The toast popped. It was burnt. She didn’t make a move to do anything about that, because he was still holding her, and she didn’t know what to do about it.

“Options?”

“We can do a friends with benefits type thing.”

“Is that what you want?” His question was carefully devoid of any inflection that might give her a hint of what he thought of that. Which was damn annoying. This was all so damn annoying.

Angry—or maybe terrified was the right descriptor for this emotion, but she didn’t like that—enough she couldn’t sit still any longer.

She turned to face him, but he didn’t let his arms drop.

So, she was now kind of caged against her own counter by his big body.

God, he had a nice body. He had a beyond nice everything, and she really didn’t know what she was doing.

No, she didn’t want to be friends with benefits. That sounded like some kind of half having him, which would be somehow worse than being all in or all out.

Well, maybe not worse than all out. She’d been in a bit of a dry spell, and that was a hell of a … drink.

The point was that … she … she needed this to not be awkward. Not make life worse. If she embarrassed herself, she didn’t know how she’d live through working with him. So she needed some sense of where he was at before she decided what she wanted or was going to verbalize wanting.

“What do you want?” she asked, because she could handle this.

She could adapt. The sex was … amazing. She wasn’t even shocked by that. The chemistry had been there from the start.

She was mostly shocked she didn’t feel weird this morning. It would be so easy to just ease into all of this.

Too easy. She’d never trusted easy. Not once in her entire life.

He took maybe five seconds to consider that question. “You.”

The answer was both somehow immeasurably sweet and overwhelming and irritating as hell. “That’s not a real answer.”

“Why not? Besides, you didn’t answer at all.”

She did push at him then, until he released her. She started putting the eggs on the plates she’d already gotten out. Threw the burnt toast on the plates. She shoved his plate at him. “Butter’s in the fridge. Peanut butter or jelly already on the counter.”
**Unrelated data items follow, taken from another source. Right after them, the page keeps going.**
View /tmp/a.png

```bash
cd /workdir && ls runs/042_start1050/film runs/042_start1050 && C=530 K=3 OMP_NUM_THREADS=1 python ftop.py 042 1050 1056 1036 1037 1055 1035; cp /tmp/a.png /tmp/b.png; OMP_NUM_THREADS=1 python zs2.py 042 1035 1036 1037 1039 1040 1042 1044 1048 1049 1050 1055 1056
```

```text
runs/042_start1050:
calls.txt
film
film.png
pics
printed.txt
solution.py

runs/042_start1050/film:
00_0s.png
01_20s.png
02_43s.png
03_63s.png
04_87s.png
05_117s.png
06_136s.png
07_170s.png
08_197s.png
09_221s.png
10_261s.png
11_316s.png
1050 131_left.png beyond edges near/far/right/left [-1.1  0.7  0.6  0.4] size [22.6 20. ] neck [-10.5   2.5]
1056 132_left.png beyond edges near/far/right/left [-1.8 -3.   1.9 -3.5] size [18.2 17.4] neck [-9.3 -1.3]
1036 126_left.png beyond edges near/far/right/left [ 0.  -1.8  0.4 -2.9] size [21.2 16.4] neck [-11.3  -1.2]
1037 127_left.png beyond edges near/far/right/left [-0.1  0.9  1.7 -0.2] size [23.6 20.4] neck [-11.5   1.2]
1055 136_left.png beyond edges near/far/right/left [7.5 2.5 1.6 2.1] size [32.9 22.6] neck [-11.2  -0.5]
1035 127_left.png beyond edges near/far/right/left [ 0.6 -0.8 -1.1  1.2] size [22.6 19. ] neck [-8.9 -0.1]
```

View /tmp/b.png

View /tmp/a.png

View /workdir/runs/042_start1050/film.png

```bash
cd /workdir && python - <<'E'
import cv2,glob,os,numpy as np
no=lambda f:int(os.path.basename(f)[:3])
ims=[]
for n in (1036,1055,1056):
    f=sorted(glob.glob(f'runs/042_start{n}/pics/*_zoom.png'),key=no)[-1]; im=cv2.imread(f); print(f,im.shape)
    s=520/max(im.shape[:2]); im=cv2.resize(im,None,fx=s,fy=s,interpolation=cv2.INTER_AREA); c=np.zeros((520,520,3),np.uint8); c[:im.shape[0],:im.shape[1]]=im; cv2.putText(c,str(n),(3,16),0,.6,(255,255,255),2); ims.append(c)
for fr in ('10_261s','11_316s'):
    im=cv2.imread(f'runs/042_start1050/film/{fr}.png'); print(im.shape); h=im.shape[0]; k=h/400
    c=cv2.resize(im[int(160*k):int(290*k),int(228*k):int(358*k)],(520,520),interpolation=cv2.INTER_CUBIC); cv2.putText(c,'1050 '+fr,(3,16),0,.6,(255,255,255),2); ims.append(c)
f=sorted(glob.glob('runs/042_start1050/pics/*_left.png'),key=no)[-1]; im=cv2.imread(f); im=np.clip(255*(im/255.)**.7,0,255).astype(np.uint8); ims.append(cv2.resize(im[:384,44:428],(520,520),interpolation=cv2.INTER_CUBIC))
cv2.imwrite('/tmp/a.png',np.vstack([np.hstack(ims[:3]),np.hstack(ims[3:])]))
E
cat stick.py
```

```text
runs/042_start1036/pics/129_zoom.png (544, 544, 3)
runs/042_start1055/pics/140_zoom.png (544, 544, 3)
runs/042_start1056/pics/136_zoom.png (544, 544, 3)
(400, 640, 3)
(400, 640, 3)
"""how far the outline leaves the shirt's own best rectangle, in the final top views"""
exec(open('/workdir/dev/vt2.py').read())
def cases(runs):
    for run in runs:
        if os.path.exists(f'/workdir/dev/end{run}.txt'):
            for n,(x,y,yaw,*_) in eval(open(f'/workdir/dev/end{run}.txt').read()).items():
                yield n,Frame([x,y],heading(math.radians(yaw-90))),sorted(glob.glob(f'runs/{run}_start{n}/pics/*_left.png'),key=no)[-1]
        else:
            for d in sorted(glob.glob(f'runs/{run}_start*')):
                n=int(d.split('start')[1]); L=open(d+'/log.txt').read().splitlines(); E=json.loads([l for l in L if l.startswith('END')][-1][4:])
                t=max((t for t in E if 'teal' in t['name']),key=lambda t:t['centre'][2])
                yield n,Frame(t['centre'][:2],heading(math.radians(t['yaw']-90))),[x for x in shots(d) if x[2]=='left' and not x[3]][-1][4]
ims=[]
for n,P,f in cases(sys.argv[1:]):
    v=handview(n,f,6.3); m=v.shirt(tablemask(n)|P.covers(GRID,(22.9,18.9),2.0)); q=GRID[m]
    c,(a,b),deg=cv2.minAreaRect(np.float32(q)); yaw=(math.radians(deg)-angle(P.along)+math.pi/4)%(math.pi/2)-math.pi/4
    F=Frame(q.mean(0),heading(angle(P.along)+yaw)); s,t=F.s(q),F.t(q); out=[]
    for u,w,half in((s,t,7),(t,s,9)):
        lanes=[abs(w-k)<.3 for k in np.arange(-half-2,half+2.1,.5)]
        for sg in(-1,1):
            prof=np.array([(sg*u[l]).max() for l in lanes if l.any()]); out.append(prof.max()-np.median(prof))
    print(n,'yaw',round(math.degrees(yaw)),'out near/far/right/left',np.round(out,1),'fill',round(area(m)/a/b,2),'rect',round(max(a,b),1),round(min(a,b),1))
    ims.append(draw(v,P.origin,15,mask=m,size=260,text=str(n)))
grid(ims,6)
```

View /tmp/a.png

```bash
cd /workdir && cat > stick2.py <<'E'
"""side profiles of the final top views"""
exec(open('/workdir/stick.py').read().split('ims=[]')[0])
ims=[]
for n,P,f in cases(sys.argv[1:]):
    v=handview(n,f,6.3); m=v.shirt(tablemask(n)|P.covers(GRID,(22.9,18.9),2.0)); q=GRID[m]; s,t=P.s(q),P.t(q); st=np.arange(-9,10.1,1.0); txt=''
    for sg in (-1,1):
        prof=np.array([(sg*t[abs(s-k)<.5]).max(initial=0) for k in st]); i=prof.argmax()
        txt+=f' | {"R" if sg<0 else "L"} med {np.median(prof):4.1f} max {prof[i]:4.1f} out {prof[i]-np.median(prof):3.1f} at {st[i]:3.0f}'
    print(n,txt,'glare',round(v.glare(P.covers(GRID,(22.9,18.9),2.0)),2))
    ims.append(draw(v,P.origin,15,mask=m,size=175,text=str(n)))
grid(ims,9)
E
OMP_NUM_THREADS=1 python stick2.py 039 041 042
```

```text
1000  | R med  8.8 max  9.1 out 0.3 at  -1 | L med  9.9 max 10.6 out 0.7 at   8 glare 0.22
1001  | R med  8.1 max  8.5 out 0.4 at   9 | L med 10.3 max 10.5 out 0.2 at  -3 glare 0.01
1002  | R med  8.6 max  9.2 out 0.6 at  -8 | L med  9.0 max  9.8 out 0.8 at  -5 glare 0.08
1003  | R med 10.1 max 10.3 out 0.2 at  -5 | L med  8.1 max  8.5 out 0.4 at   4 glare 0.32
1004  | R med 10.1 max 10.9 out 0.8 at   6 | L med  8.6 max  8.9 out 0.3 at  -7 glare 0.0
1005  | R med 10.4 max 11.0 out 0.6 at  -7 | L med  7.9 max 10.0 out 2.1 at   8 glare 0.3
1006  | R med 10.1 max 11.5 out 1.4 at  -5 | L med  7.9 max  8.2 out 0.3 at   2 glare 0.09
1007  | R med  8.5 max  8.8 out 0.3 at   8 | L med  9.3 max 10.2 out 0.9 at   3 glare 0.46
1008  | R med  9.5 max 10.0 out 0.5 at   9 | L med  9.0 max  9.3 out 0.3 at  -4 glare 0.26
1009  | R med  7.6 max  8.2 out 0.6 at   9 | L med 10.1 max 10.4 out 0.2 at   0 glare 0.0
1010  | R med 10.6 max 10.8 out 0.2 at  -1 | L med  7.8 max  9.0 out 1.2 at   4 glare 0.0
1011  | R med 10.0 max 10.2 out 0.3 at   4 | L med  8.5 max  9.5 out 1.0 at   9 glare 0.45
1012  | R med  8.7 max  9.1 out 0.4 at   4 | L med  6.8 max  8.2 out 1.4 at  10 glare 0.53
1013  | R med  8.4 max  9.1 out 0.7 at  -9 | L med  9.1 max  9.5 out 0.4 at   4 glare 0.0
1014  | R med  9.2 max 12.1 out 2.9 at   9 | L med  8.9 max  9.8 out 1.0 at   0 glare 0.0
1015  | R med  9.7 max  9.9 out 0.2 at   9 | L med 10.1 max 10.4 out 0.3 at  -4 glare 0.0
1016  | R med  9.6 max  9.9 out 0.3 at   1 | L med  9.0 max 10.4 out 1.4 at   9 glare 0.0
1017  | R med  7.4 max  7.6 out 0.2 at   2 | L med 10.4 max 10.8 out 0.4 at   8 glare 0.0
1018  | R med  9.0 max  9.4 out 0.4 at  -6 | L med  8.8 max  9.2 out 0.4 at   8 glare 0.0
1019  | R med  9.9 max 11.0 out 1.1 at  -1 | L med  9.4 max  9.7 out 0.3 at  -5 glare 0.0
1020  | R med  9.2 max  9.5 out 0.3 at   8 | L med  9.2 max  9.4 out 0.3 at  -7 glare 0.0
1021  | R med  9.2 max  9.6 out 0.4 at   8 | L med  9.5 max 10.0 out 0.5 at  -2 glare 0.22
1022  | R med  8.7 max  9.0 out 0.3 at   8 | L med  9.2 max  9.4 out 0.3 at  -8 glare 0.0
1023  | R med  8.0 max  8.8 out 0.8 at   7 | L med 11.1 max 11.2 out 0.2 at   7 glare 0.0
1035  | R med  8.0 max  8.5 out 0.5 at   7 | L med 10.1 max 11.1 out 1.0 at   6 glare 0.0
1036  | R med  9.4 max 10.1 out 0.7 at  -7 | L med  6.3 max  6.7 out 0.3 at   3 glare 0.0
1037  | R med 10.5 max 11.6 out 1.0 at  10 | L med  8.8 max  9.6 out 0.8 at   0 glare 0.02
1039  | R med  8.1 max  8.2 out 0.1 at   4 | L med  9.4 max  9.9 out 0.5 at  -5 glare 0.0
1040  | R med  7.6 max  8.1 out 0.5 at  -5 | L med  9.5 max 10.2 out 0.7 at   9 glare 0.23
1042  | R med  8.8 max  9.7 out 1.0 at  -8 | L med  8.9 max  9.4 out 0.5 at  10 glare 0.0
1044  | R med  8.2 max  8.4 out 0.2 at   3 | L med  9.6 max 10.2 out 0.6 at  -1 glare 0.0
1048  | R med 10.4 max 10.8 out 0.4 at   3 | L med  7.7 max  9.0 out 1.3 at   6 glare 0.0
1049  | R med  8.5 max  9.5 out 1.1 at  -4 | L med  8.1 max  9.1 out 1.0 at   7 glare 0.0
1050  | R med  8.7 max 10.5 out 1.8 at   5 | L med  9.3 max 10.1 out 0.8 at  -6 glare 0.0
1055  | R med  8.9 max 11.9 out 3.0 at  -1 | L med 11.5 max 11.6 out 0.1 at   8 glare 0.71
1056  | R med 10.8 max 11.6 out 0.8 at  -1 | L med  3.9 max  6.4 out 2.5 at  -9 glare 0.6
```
Then she sailed over and plopped onto her stool. Meanwhile he still stood on the other side of the counter, plate in hand, staring at her.

She studiously ignored him and ate her eggs. “You should eat. Cold eggs suck.”

“I don’t want some half-assed friends with benefits bullshit,” he said firmly before moving to the stool next to her.

She hated that a wave of relief went through her. Hated that she couldn’t quite get a handle on this or him. But if he could be honest first, she could be honest last. “Well, good. Neither do I.”

“That so hard to admit?”

She shrugged, took a long sip of her second cup of coffee. “Maybe.”

“So, what are my other options?”

She glared at him. Pushing the point. Pushing her. But the worst part was he had every right to. “This is going to be complicated,” she said, which was a hedge and they both knew it.

But he didn’t balk. “It is. I knew that going in. Didn’t you?”

“Maybe I didn’t think about it with your tongue down my throat. Among other things.”

He laughed. A real, true laugh. And it warmed her in ways that weren’t just complicated, they were dangerous.